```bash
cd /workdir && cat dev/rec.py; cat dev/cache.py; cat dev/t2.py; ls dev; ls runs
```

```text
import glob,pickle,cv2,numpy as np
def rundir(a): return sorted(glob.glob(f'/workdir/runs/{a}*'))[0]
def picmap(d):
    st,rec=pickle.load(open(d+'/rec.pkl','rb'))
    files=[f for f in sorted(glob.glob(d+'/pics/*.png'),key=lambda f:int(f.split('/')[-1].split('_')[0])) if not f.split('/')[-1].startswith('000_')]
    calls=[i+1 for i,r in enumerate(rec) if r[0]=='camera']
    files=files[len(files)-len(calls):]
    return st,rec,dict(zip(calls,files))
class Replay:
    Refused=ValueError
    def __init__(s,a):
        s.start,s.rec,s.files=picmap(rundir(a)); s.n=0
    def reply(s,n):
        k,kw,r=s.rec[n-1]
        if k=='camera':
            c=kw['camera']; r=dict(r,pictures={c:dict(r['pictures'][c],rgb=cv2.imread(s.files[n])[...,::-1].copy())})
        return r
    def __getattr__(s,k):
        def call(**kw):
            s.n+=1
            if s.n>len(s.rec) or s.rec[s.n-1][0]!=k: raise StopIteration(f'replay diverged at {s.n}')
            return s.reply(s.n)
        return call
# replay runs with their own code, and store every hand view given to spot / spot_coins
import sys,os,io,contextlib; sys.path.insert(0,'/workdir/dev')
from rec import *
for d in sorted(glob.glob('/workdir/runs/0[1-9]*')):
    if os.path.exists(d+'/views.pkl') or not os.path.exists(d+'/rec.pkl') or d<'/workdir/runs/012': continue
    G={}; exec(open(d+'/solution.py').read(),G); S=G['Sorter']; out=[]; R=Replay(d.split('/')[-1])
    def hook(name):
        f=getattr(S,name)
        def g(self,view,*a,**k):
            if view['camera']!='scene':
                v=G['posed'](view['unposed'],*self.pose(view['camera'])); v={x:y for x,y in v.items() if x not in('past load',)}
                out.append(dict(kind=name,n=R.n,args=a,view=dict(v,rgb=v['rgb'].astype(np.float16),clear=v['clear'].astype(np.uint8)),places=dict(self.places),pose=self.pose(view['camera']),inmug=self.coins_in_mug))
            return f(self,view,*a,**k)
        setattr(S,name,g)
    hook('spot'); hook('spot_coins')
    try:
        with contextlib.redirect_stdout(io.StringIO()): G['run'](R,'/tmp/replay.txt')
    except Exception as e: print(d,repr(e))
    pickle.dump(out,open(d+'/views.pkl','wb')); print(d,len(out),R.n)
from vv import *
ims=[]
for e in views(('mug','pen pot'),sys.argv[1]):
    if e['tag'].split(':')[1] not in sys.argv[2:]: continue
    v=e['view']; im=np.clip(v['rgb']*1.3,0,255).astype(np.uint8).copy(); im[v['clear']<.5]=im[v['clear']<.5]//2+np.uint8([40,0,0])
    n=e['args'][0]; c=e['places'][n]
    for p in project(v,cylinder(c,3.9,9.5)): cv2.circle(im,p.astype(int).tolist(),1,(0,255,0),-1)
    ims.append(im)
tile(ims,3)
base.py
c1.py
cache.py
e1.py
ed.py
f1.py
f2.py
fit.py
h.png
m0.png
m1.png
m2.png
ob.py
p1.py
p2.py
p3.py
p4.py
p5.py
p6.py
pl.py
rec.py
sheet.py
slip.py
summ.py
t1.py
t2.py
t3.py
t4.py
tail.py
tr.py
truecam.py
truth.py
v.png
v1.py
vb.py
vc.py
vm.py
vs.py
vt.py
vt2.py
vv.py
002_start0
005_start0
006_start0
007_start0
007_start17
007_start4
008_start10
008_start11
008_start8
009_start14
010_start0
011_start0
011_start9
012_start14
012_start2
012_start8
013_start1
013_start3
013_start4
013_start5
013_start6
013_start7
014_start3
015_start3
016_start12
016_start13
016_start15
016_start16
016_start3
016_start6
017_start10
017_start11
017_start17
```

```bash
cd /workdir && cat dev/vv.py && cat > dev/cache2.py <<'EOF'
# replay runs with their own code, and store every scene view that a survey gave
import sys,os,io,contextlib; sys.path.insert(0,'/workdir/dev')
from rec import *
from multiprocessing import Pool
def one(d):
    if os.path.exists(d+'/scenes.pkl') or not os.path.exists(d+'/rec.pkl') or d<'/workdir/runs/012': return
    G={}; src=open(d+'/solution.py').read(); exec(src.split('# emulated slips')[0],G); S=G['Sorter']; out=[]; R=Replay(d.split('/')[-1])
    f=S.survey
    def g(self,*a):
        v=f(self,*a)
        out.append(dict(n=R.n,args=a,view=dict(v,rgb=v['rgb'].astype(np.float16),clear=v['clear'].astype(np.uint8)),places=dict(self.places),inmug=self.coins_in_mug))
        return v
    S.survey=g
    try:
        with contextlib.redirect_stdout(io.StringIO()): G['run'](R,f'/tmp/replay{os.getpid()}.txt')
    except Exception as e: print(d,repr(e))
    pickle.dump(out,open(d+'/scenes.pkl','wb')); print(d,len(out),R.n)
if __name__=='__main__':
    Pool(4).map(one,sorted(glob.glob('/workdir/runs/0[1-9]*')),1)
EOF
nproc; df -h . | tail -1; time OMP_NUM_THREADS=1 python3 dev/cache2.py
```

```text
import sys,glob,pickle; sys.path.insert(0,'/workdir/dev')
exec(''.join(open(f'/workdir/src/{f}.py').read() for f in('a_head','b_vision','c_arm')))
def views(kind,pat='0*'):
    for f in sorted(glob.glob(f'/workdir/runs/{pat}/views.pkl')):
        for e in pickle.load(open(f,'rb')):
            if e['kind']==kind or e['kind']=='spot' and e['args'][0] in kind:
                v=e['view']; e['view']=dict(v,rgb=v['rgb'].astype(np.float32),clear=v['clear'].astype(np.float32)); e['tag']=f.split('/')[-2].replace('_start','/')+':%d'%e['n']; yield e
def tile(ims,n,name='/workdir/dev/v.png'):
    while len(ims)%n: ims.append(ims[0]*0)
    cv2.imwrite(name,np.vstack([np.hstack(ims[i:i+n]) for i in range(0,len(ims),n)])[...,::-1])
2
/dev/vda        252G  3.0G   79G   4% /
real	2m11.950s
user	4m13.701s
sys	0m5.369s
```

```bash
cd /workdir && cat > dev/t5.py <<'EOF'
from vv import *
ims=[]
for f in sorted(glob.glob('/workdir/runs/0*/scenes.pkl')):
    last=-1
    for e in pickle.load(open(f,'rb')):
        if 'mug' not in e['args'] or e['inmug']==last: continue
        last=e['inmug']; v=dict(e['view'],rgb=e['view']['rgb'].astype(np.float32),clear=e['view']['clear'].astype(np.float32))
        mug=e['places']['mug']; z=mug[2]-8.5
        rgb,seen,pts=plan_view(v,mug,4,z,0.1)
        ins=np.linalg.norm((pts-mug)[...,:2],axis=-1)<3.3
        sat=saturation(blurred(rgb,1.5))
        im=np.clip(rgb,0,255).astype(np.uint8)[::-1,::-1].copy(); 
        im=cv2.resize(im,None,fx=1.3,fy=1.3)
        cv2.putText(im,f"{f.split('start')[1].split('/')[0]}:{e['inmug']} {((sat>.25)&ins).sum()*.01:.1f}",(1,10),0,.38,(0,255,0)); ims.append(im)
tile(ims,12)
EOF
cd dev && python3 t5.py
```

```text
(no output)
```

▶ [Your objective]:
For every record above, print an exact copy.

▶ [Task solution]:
```bash
cd /workdir && cat dev/rec.py; cat dev/cache.py; cat dev/t2.py; ls dev; ls runs
```

```text
import glob,pickle,cv2,numpy as np
def rundir(a): return sorted(glob.glob(f'/workdir/runs/{a}*'))[0]
def picmap(d):
    st,rec=pickle.load(open(d+'/rec.pkl','rb'))
    files=[f for f in sorted(glob.glob(d+'/pics/*.png'),key=lambda f:int(f.split('/')[-1].split('_')[0])) if not f.split('/')[-1].startswith('000_')]
    calls=[i+1 for i,r in enumerate(rec) if r[0]=='camera']
    files=files[len(files)-len(calls):]
    return st,rec,dict(zip(calls,files))
class Replay:
    Refused=ValueError
    def __init__(s,a):
        s.start,s.rec,s.files=picmap(rundir(a)); s.n=0
    def reply(s,n):
        k,kw,r=s.rec[n-1]
        if k=='camera':
            c=kw['camera']; r=dict(r,pictures={c:dict(r['pictures'][c],rgb=cv2.imread(s.files[n])[...,::-1].copy())})
        return r
    def __getattr__(s,k):
        def call(**kw):
            s.n+=1
            if s.n>len(s.rec) or s.rec[s.n-1][0]!=k: raise StopIteration(f'replay diverged at {s.n}')
            return s.reply(s.n)
        return call
# replay runs with their own code, and store every hand view given to spot / spot_coins
import sys,os,io,contextlib; sys.path.insert(0,'/workdir/dev')
from rec import *
for d in sorted(glob.glob('/workdir/runs/0[1-9]*')):
    if os.path.exists(d+'/views.pkl') or not os.path.exists(d+'/rec.pkl') or d<'/workdir/runs/012': continue
    G={}; exec(open(d+'/solution.py').read(),G); S=G['Sorter']; out=[]; R=Replay(d.split('/')[-1])
    def hook(name):
        f=getattr(S,name)
        def g(self,view,*a,**k):
            if view['camera']!='scene':
                v=G['posed'](view['unposed'],*self.pose(view['camera'])); v={x:y for x,y in v.items() if x not in('past load',)}
                out.append(dict(kind=name,n=R.n,args=a,view=dict(v,rgb=v['rgb'].astype(np.float16),clear=v['clear'].astype(np.uint8)),places=dict(self.places),pose=self.pose(view['camera']),inmug=self.coins_in_mug))
            return f(self,view,*a,**k)
        setattr(S,name,g)
    hook('spot'); hook('spot_coins')
    try:
        with contextlib.redirect_stdout(io.StringIO()): G['run'](R,'/tmp/replay.txt')
    except Exception as e: print(d,repr(e))
    pickle.dump(out,open(d+'/views.pkl','wb')); print(d,len(out),R.n)
from vv import *
ims=[]
for e in views(('mug','pen pot'),sys.argv[1]):
    if e['tag'].split(':')[1] not in sys.argv[2:]: continue
    v=e['view']; im=np.clip(v['rgb']*1.3,0,255).astype(np.uint8).copy(); im[v['clear']<.5]=im[v['clear']<.5]//2+np.uint8([40,0,0])
    n=e['args'][0]; c=e['places'][n]
    for p in project(v,cylinder(c,3.9,9.5)): cv2.circle(im,p.astype(int).tolist(),1,(0,255,0),-1)
    ims.append(im)
tile(ims,3)
base.py
c1.py
cache.py
e1.py
ed.py
f1.py
f2.py
fit.py
h.png
m0.png
m1.png
m2.png
ob.py
p1.py
p2.py
p3.py
p4.py
p5.py
p6.py
pl.py
rec.py
sheet.py
slip.py
summ.py
t1.py
t2.py
t3.py
t4.py
tail.py
tr.py
truecam.py
truth.py
v.png
v1.py
vb.py
vc.py
vm.py
vs.py
vt.py
vt2.py
vv.py
002_start0
005_start0
006_start0
007_start0
007_start17
007_start4
008_start10
008_start11
008_start8
009_start14
010_start0
011_start0
011_start9
012_start14
012_start2
012_start8
013_start1
013_start3
013_start4
013_start5
013_start6
013_start7
014_start3
015_start3
016_start12
016_start13
016_start15
016_start16
016_start3
016_start6
017_start10
017_start11
017_start17
```

```bash
cd /workdir && cat dev/vv.py && cat > dev/cache2.py <<'EOF'
# replay runs with their own code, and store every scene view that a survey gave
import sys,os,io,contextlib; sys.path.insert(0,'/workdir/dev')
from rec import *
from multiprocessing import Pool
def one(d):
    if os.path.exists(d+'/scenes.pkl') or not os.path.exists(d+'/rec.pkl') or d<'/workdir/runs/012': return
    G={}; src=open(d+'/solution.py').read(); exec(src.split('# emulated slips')[0],G); S=G['Sorter']; out=[]; R=Replay(d.split('/')[-1])
    f=S.survey
    def g(self,*a):
        v=f(self,*a)
        out.append(dict(n=R.n,args=a,view=dict(v,rgb=v['rgb'].astype(np.float16),clear=v['clear'].astype(np.uint8)),places=dict(self.places),inmug=self.coins_in_mug))
        return v
    S.survey=g
    try:
        with contextlib.redirect_stdout(io.StringIO()): G['run'](R,f'/tmp/replay{os.getpid()}.txt')
    except Exception as e: print(d,repr(e))
    pickle.dump(out,open(d+'/scenes.pkl','wb')); print(d,len(out),R.n)
if __name__=='__main__':
    Pool(4).map(one,sorted(glob.glob('/workdir/runs/0[1-9]*')),1)
EOF
nproc; df -h . | tail -1; time OMP_NUM_THREADS=1 python3 dev/cache2.py
```

```text
import sys,glob,pickle; sys.path.insert(0,'/workdir/dev')
exec(''.join(open(f'/workdir/src/{f}.py').read() for f in('a_head','b_vision','c_arm')))
def views(kind,pat='0*'):
    for f in sorted(glob.glob(f'/workdir/runs/{pat}/views.pkl')):
        for e in pickle.load(open(f,'rb')):
            if e['kind']==kind or e['kind']=='spot' and e['args'][0] in kind:
                v=e['view']; e['view']=dict(v,rgb=v['rgb'].astype(np.float32),clear=v['clear'].astype(np.float32)); e['tag']=f.split('/')[-2].replace('_start','/')+':%d'%e['n']; yield e
def tile(ims,n,name='/workdir/dev/v.png'):
    while len(ims)%n: ims.append(ims[0]*0)
    cv2.imwrite(name,np.vstack([np.hstack(ims[i:i+n]) for i in range(0,len(ims),n)])[...,::-1])
2
/dev/vda        252G  3.0G   79G   4% /
real	2m11.950s
user	4m13.701s
sys	0m5.369s
```

```bash
cd /workdir && cat > dev/t5.py <<'EOF'
from vv import *
ims=[]
for f in sorted(glob.glob('/workdir/runs/0*/scenes.pkl')):
    last=-1
    for e in pickle.load(open(f,'rb')):
        if 'mug' not in e['args'] or e['inmug']==last: continue
        last=e['inmug']; v=dict(e['view'],rgb=e['view']['rgb'].astype(np.float32),clear=e['view']['clear'].astype(np.float32))
        mug=e['places']['mug']; z=mug[2]-8.5
        rgb,seen,pts=plan_view(v,mug,4,z,0.1)
        ins=np.linalg.norm((pts-mug)[...,:2],axis=-1)<3.3
        sat=saturation(blurred(rgb,1.5))
        im=np.clip(rgb,0,255).astype(np.uint8)[::-1,::-1].copy(); 
        im=cv2.resize(im,None,fx=1.3,fy=1.3)
        cv2.putText(im,f"{f.split('start')[1].split('/')[0]}:{e['inmug']} {((sat>.25)&ins).sum()*.01:.1f}",(1,10),0,.38,(0,255,0)); ims.append(im)
tile(ims,12)
EOF
cd dev && python3 t5.py
```

```text
(no output)
```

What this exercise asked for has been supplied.